Album Insight: Pet Shop Boys – Elysium
By John Earls | December 5, 2024
One of the most controversial albums in the Pet Shop Boys catalogue, Elysium was the peak of Neil Tennant and Chris Lowe trying an LP that wasn’t solely about the importance of pop…
The closest Neil Tennant and Chris Lowe have come to doing things on someone else’s terms, certainly on the live side, came when Pet Shop Boys were the support act on Take That’s reunion tour in 2011. Given how Robbie Williams and Jason Orange have since departed, it’s easily forgotten now just how big Take That and their accompanying Progress album were at the start of the previous decade. At that point, it resulted in the highest-grossing tour in Britain ever.
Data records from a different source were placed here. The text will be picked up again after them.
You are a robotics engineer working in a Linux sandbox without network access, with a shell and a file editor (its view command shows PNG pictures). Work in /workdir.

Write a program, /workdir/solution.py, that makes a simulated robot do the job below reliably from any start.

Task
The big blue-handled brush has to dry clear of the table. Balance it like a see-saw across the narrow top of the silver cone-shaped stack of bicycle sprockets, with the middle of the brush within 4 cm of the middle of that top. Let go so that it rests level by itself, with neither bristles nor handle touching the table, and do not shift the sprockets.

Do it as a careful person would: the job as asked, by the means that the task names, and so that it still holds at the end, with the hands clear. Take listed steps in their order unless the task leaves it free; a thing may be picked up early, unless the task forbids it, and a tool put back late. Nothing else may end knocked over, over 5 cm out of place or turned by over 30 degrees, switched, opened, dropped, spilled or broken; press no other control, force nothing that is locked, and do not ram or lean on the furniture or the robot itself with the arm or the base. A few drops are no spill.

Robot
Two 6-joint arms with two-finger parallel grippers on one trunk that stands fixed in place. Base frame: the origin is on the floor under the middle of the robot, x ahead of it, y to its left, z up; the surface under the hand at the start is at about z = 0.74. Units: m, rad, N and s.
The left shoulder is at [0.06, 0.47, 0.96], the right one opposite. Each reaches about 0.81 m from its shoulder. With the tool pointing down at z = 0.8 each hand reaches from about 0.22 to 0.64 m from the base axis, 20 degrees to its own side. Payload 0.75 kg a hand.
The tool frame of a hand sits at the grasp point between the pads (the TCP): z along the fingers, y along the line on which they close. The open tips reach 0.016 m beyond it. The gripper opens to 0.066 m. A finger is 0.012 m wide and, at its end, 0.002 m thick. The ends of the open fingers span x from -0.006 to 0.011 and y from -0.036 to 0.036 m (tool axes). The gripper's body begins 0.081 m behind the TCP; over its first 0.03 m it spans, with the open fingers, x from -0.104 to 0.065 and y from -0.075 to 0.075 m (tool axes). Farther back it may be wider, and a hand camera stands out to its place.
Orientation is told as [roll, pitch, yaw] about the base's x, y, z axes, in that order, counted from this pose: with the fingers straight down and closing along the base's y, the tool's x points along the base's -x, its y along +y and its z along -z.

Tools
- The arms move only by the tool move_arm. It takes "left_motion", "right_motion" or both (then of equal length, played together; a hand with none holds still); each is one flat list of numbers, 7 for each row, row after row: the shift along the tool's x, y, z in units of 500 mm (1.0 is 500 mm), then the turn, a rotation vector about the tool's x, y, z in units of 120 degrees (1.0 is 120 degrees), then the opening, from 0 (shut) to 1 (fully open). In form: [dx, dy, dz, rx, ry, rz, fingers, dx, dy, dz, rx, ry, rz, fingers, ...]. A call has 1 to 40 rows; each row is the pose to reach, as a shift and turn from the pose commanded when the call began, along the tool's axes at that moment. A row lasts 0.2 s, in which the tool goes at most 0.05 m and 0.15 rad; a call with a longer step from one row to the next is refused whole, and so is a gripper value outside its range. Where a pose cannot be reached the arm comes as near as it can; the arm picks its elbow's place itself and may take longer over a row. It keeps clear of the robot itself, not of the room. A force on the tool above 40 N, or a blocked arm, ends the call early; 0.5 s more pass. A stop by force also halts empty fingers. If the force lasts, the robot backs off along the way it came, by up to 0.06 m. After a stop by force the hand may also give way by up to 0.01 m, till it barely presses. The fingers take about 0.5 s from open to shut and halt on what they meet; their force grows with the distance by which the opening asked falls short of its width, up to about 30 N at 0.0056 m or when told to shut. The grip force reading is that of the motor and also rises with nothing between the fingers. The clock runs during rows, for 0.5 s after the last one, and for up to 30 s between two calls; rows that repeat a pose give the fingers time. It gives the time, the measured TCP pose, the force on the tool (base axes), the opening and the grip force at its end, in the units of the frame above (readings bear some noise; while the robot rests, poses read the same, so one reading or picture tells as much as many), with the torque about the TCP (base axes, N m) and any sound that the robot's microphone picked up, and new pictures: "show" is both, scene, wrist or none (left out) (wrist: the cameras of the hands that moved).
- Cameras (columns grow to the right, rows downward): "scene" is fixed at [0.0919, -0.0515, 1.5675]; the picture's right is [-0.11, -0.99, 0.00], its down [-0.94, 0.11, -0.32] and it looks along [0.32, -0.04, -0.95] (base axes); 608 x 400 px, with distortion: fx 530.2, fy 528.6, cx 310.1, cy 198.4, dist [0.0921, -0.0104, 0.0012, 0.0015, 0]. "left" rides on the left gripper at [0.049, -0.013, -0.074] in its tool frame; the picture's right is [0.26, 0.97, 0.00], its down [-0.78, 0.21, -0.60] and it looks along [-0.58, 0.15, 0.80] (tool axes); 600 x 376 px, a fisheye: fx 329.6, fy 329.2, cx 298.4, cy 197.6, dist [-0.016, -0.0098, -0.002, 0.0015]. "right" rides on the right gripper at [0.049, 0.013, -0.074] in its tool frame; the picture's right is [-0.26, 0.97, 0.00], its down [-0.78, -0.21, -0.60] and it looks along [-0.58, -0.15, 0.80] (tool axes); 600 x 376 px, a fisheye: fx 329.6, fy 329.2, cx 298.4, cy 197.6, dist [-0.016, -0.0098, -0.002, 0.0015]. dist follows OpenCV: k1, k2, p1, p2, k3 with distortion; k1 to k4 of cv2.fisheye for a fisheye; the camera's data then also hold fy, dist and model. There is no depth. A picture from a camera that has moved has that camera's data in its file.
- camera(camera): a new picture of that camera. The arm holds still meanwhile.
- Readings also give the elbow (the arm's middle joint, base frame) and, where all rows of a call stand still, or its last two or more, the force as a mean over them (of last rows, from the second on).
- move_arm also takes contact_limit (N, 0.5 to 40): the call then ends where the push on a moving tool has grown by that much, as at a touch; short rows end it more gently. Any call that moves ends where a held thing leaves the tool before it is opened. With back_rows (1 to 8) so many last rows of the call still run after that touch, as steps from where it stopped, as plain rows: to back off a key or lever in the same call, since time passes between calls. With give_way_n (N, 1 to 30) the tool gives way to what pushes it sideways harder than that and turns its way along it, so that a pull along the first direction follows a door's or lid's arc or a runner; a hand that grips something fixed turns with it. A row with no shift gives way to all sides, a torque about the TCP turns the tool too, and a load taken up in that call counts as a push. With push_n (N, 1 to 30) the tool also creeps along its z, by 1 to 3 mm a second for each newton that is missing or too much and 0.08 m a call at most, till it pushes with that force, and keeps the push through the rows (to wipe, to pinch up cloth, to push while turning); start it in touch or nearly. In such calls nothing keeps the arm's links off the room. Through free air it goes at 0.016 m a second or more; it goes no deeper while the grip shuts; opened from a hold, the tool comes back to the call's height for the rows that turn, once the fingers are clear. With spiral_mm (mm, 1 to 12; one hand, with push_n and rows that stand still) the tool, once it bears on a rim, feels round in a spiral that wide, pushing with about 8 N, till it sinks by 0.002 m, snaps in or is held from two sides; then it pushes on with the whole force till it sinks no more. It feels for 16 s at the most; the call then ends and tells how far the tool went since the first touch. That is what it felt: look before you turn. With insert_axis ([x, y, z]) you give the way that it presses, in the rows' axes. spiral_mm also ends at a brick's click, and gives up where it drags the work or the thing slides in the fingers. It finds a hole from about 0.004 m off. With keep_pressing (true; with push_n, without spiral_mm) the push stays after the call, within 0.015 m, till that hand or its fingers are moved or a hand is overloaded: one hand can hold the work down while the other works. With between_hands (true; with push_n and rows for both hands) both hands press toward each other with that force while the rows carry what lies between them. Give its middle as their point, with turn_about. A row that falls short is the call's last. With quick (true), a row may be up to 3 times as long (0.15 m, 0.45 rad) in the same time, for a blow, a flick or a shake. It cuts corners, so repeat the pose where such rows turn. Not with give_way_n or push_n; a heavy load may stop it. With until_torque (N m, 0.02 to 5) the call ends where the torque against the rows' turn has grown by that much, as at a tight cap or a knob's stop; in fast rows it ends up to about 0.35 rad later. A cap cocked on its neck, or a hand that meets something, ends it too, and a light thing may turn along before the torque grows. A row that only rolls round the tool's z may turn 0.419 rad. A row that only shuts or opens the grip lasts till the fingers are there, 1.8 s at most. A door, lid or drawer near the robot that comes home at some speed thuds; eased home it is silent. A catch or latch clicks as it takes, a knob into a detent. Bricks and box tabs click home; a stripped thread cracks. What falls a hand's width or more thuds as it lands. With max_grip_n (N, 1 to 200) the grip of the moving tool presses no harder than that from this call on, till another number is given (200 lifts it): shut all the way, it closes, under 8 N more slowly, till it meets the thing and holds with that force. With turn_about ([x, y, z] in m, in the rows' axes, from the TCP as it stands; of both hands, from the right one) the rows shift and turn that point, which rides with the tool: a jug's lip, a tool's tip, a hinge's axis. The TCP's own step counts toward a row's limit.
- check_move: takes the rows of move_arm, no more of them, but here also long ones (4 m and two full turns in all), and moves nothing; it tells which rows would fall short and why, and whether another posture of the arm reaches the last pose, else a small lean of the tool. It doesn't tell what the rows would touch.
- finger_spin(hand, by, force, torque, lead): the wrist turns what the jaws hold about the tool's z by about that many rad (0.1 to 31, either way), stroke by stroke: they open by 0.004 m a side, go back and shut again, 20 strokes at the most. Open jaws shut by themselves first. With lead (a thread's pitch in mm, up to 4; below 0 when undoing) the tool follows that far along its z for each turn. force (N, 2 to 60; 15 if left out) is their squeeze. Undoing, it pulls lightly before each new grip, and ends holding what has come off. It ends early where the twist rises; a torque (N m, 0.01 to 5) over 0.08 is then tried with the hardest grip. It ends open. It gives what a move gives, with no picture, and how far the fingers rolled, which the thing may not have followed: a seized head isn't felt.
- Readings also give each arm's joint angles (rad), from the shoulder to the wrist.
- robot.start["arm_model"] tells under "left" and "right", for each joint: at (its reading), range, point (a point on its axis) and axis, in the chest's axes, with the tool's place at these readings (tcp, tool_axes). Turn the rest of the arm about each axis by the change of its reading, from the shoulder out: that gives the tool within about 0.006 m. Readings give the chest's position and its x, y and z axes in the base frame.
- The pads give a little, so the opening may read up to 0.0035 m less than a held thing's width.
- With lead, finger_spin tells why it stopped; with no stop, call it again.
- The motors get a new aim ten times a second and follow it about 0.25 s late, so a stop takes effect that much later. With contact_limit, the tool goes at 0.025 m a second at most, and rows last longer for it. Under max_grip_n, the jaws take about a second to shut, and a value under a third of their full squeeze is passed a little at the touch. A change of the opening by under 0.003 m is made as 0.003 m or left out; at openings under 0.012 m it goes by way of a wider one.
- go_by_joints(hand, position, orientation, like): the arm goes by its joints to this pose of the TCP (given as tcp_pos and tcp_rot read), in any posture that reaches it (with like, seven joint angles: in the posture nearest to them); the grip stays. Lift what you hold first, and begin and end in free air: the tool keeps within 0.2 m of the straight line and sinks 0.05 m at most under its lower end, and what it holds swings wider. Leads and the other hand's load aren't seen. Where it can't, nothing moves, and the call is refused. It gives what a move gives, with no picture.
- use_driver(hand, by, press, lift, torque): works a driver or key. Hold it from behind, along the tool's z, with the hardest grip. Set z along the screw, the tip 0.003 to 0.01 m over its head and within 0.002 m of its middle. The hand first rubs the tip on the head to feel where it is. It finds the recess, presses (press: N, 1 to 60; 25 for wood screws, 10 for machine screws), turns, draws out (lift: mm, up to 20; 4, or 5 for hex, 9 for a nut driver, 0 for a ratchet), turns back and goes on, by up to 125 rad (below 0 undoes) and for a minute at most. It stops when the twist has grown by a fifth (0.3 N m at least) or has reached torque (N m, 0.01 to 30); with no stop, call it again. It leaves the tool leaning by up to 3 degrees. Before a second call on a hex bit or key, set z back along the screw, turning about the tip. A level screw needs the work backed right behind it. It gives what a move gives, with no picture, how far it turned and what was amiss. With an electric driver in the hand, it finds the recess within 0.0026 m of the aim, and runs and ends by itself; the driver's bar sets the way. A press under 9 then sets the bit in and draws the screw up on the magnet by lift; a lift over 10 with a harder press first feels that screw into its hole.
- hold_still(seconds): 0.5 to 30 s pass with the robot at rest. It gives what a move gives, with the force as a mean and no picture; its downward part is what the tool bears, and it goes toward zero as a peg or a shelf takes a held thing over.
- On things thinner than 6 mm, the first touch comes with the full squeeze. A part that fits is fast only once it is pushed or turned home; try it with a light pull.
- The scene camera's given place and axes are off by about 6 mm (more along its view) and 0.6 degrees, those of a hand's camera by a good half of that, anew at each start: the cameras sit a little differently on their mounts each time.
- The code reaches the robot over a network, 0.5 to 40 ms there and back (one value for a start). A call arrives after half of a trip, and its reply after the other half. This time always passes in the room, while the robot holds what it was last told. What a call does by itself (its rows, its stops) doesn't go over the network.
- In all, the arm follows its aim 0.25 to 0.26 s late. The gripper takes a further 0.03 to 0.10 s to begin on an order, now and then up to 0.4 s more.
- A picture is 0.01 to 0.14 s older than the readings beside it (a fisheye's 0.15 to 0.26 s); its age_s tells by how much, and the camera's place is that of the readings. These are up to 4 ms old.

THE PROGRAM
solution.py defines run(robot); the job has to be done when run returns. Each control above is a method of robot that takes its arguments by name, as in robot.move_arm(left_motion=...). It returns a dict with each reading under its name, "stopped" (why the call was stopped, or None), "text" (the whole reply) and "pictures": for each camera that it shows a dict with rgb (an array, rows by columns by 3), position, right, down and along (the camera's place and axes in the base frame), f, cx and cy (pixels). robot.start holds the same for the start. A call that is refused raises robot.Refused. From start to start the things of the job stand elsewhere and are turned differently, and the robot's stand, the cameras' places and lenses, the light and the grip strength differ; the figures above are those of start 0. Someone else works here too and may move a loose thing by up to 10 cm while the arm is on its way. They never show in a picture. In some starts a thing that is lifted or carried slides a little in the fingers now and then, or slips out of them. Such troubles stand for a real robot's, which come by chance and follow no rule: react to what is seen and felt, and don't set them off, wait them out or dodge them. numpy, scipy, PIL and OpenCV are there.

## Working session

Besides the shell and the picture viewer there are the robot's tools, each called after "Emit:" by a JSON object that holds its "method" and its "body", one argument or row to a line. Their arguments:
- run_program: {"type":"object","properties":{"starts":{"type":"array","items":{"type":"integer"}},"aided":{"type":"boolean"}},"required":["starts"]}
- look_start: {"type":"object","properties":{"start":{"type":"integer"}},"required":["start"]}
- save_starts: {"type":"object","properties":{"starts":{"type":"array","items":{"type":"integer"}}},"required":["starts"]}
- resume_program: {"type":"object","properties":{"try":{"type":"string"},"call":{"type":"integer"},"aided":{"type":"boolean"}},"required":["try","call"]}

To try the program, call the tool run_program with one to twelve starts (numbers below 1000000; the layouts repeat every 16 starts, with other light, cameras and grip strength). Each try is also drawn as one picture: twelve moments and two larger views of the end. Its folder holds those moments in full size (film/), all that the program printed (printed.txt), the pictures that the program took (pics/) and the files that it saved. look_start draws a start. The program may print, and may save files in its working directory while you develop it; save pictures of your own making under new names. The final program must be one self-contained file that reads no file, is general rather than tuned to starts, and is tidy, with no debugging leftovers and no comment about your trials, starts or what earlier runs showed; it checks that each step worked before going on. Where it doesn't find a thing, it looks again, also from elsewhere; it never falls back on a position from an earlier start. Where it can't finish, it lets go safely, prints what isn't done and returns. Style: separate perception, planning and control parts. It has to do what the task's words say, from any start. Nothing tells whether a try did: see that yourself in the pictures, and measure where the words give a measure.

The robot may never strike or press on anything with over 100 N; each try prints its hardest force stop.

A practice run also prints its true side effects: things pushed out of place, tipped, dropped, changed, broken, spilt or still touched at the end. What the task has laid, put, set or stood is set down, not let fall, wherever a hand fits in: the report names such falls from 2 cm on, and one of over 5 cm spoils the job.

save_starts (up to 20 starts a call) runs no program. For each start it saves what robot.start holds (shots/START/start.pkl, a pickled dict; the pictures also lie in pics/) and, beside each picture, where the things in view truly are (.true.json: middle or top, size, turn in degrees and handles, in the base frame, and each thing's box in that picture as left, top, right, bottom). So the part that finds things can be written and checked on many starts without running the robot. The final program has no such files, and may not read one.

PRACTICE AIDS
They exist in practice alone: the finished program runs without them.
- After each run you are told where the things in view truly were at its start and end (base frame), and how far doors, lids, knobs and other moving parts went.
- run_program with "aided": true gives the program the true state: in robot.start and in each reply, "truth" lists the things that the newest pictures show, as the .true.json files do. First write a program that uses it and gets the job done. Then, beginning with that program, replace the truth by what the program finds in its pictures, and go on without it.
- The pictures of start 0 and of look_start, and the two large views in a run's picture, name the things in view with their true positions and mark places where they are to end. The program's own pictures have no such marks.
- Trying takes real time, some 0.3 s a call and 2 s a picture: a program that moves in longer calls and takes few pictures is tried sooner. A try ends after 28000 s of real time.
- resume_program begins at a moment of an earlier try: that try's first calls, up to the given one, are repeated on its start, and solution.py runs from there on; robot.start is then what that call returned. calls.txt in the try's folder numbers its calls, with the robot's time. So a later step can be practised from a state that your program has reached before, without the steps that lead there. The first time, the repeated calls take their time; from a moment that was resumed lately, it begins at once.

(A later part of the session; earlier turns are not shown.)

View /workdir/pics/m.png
More importantly in helping Pet Shop Boys overcome initial hesitancy at being a mere support act, there was genuine admiration for Tennant/Lowe among Take That, with Williams having covered My Robot Friend’s We’re The Pet Shop Boys with PSB’s help – on his Rudebox album five years earlier.
Gliding Atmosphere
Yet, if featuring second on the bill across the nation’s stadia was designed to remind casual pop fans of Pet Shop Boys’ brilliance, Elysium was not the album to capitalise on any returning customers. Lowe has joked of Elysium: “We’d had enough of shiny pop: we’d done it,” and even Tennant admits Elysium joins Release from a decade earlier as the most controversial album among Pet Shop Boys’ fans for alienating their audience. It only reached No.9, the lowest charting of all their studio albums.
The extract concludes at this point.